A lightweight ffmpeg wrapper to reduce your video collection size (while preserving quality)
Warning
Core functionality works, customization features and logging changes underway. Project in "Beta", feedback on small sample sizes welcome. Refrain from running on large portions of your media until full first release (with PyPI release) 😄
NanoEncoder is for local media nerds who want to save storage space without sacrificing video quality. It provides:
- Batch processing of video directories
- Auto skips already optimized files
- Detailed reporting of space savings
- Safe cleanup of original files (only when you're ready)
- Python 3.13+ (if not installing via
uv
) - FFmpeg installed system-wide
Note
uv allows you to install Python apps without even having Python itself installed.

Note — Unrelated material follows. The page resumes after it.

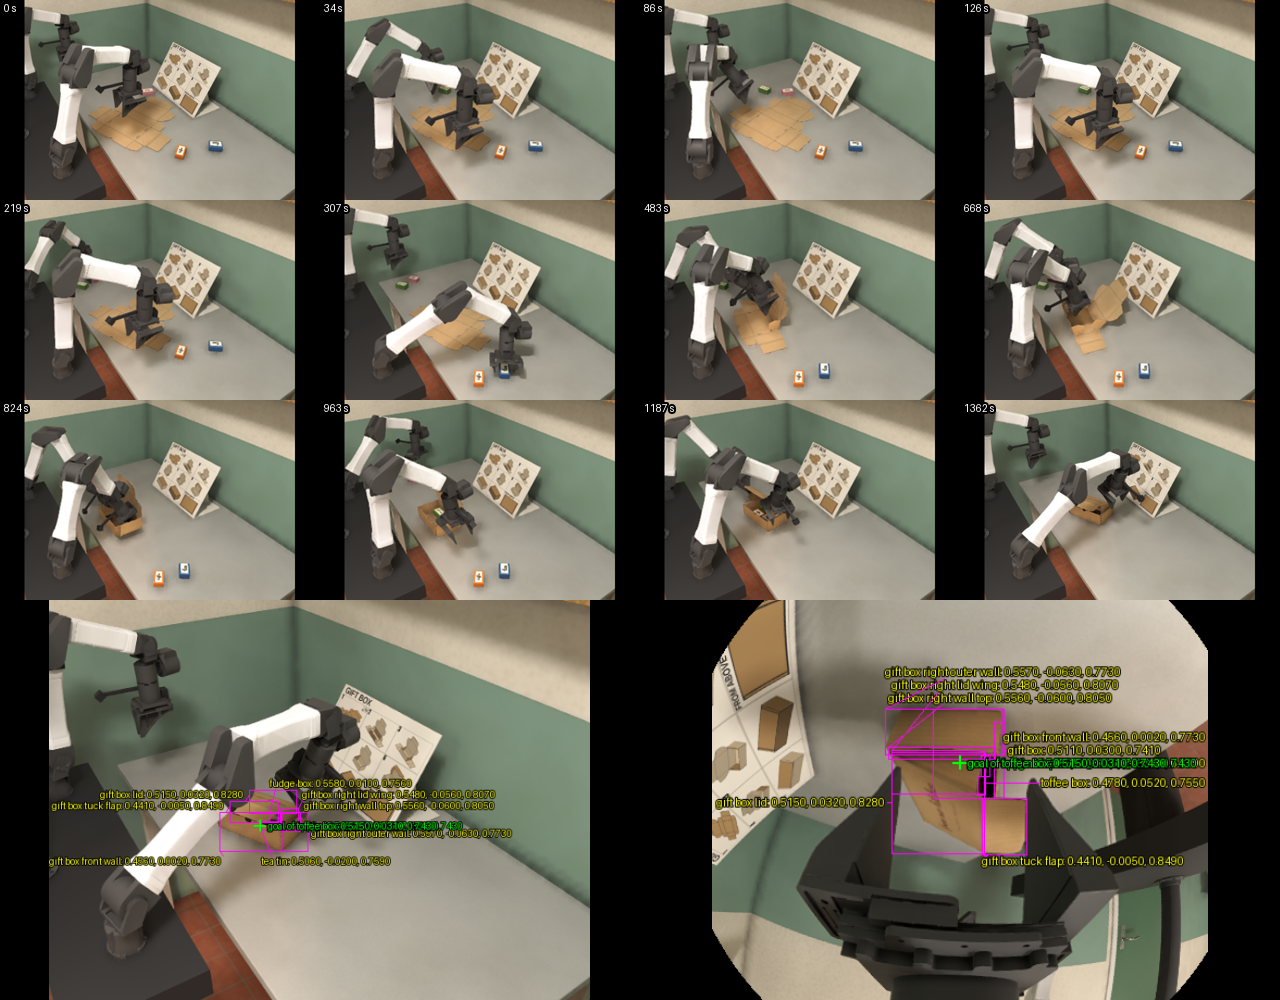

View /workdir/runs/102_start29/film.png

Check it out here. This is the preferred method for my friends wanting to use the NanoEncoder
# Install latest version
uv tool install git+https://github.com/JoshPaulie/NanoEncoder.git
# Update installation to latest
uv tool upgrade nanoencoder
# Uninstall NanoEncoder
uv tool uninstall nanoencoder
# Verify functionality
nen -h
pipx install git+https://github.com/JoshPaulie/NanoEncoder.git
nen -h
The CLI has 2 commands: optimize
and purge
. Each take a directory to transact against.
Important
When optimizing a series, it's recommended you copy a few episodes to their own folder and experiment with the --crf
flag.
Once you're sure you have a setting you like, you can confidently process the whole thing (assuming they're all of the same quality, like if you downloaded a series from the internet)
nen optimize '/media/series/The Office (US)' # Recursively find all videos and begin re-encoding
nen purge '/media/series/The Office (US)' # Recursively remove original files
nen optimize --crf 28 '/media/series/Berserk (1997)' # Re-encode at specified CRF (Default is 23)
optimize
is used to re-encode entire directories into HEVC. Files are found recursively, meaning all video files (regardless if they're nested in other directories) are found and processed.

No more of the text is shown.